徐京墨自嘲一笑,他想,原来过了这么久,有些事他还是未能淡忘。
不过下一刻,徐京墨便意识到,这并非是萧谙在故意释放信香,而是萧谙流了太多的血,乾元信香混在血中,不受控制地在山洞中逸散。
徐京墨的目光不由得落在萧谙的小腿处,那里有血不断地渗出,原本白色的布条已经被血洇透,随着时间的推移,底色已经变为锈色。
正在此时,萧谙也注意到了徐京墨的目光,他轻轻侧了侧身子,用肩胛遮挡住徐京墨的视线,以一种轻松的口吻问道:“要不要打个赌?你猜是雨先停,还是我们先平安抵达山下?”
“就这两个选择?外面到处是想要你命的人,你怎么知道不会是和我一起死在这里。”徐京墨冷哼一声,显然没什么好心情。
听了这话,萧谙居然闭着眼惬意地笑了笑:“嗯,好像那样也不错……”
徐京墨又怎么会听不出萧谙的言下之意,他盯着萧谙不断抖动的长睫,一时间,目光变得很复杂。
直到许久过后,萧谙再次开口才到了这份沉寂:“还是算了,我不希望哥哥的埋骨地是这么简陋的一方天地。”
话音刚落,一只手就碰了碰了徐京墨搁在膝上的手,触感是如此的湿冷而僵硬,冰得不似活人,徐京墨不由打了个哆嗦。
这短短的一瞬,萧谙的手指就动了起来,只见他四指紧紧从外向内扣拢,用一种不容抗拒的力道从外握住了徐京墨的手。还未等徐京墨反应过来,萧谙就低下头将唇凑到了他的手旁,轻轻哈了几口气,试图用身体仅存的几分热气为心上人取暖。
徐京墨心神一动,到底还是没有挣开萧谙的手,他静静地任由萧谙握了一会儿,而后对萧谙说:“下山后,你就趁早回京去吧。”
“哥哥在赶我走?”萧谙保持着俯身的姿势,只微微抬眼看向徐京墨,长而密的睫毛下,一双眸子里竟是隐隐浮现起水光,“我知道你厌恶我,可没想到,竟是这般讨嫌。”
“上京才是你该待的地方,别在这里做没用的事了。我知道你想要什么,无非就是想冰释前嫌、再续前缘,但没这个可能了。萧谙,一块摔碎了的银镜,无论怎么粘合,它始终都会留下痕迹,永远不会回到从前那般完好无暇了。”
萧谙又何尝不明白这个道理?只是在听徐京墨亲口说出来时,他仍感到一阵痛楚在胸腔中蔓延开来。良久,萧谙扯开干裂的唇,蹩脚地尝试粉饰太平:“这里太闷了,我先出去吧。”
他完全乱了阵脚,竟连腿上的伤都忘了,一使力就牵扯到了伤口,萧谙顿时不稳地朝徐京墨那头栽去……
萧谙原本以为他会摔在地上,可是没有,徐京墨快一步地将他接在了怀里。萧谙还未来得及欣喜,就听徐京墨面色不善地道:“你故意的是吧?”

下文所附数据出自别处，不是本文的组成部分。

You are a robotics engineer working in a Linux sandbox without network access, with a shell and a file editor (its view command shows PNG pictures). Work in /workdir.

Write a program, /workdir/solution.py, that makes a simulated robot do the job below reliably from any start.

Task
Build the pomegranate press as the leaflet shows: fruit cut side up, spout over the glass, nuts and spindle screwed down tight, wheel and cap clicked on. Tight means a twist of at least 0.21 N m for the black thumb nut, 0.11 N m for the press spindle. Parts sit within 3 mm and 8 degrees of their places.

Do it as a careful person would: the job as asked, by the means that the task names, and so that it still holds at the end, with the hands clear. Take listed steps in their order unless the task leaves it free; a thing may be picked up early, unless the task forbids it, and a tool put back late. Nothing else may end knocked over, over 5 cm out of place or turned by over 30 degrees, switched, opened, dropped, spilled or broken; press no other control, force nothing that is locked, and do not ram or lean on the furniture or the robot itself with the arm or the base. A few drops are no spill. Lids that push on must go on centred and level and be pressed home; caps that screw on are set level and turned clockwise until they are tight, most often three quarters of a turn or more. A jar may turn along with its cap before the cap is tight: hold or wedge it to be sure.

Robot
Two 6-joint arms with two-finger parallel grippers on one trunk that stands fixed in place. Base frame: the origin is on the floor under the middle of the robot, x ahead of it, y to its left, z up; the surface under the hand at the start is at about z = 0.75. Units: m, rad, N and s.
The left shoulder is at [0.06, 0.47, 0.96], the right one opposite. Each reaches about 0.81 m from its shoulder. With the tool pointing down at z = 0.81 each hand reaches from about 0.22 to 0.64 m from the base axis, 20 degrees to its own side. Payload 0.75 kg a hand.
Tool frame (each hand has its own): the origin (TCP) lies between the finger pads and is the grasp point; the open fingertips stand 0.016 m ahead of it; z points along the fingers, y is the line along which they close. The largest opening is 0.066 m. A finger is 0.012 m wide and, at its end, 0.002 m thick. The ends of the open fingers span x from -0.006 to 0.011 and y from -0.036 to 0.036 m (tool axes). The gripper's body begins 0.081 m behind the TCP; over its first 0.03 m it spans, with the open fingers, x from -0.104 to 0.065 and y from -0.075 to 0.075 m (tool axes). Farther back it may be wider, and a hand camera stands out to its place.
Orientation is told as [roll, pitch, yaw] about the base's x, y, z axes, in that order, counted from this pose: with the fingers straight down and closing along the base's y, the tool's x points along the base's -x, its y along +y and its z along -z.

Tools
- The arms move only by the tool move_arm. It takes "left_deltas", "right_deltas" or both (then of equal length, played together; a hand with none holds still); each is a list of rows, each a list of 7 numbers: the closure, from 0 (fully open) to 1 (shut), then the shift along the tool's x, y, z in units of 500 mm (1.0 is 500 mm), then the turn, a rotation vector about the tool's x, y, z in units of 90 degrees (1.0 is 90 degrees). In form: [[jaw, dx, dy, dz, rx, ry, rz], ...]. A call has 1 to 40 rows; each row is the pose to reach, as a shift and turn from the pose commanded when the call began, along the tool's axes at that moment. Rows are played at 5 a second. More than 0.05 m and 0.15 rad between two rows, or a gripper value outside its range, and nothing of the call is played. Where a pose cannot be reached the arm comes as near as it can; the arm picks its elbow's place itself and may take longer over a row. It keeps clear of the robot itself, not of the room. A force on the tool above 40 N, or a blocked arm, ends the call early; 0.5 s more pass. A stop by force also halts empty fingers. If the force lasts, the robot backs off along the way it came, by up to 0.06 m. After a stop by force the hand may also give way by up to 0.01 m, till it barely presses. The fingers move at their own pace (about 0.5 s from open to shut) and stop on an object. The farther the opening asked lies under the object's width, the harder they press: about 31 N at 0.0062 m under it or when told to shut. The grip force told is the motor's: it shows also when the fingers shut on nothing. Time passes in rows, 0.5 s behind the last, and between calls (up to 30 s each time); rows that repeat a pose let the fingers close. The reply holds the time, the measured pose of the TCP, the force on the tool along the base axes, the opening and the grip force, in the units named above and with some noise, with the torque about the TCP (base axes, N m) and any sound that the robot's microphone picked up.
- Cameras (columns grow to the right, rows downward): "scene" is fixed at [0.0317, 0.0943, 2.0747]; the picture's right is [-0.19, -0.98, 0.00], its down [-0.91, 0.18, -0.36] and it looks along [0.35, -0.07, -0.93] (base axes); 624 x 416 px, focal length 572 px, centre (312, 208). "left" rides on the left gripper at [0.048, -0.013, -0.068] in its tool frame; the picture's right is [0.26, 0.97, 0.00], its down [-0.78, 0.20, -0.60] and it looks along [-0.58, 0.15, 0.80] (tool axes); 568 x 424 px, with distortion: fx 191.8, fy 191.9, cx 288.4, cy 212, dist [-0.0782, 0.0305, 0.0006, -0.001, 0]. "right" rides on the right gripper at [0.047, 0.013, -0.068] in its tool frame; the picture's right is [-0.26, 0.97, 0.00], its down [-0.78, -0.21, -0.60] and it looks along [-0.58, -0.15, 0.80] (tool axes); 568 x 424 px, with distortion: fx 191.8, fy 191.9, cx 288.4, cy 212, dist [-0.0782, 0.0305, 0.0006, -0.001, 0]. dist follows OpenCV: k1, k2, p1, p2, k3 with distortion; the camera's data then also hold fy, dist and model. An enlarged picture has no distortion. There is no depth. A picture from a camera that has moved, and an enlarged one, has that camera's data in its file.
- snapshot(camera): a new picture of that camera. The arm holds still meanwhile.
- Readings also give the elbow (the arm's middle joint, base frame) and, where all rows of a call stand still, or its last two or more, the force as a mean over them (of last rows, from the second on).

话虽如此,徐京墨却没松开托着萧谙的手,萧谙也敏锐地察觉到徐京墨并不是真的生气,心中大喜,这下什么脸面都不要了,将错就错地往徐京墨怀里一扑,柔弱无比地道:“哥哥,真的好痛,那些刺客下手太重了,真是吓死我了!”
徐京墨:……
现在他真的很怀疑遇刺这事是萧谙自导自演的了。
萧谙观察着徐京墨的神色,见徐京墨黑着脸,便立刻与徐京墨拉开了些距离,说道:“不过,我这几日还真有一事,一直想和你说。现下虽时机不算太好,但我怕再不说就没机会了……哥哥,你随我一起启程回京吧。”
感受到身旁之人的僵硬,萧谙抿了抿唇,浓浓的悔意再次涌上心间。
“我知道你一定觉得我别有用心,但我想要的也很简单,我只要你平安无事。离开上京的这一年多里,你都活在巨大威胁之中,不断辗转于各地……如今我们已经知道了那些追杀你的人与春云楼有关,难道你不想将此事做个了解吗?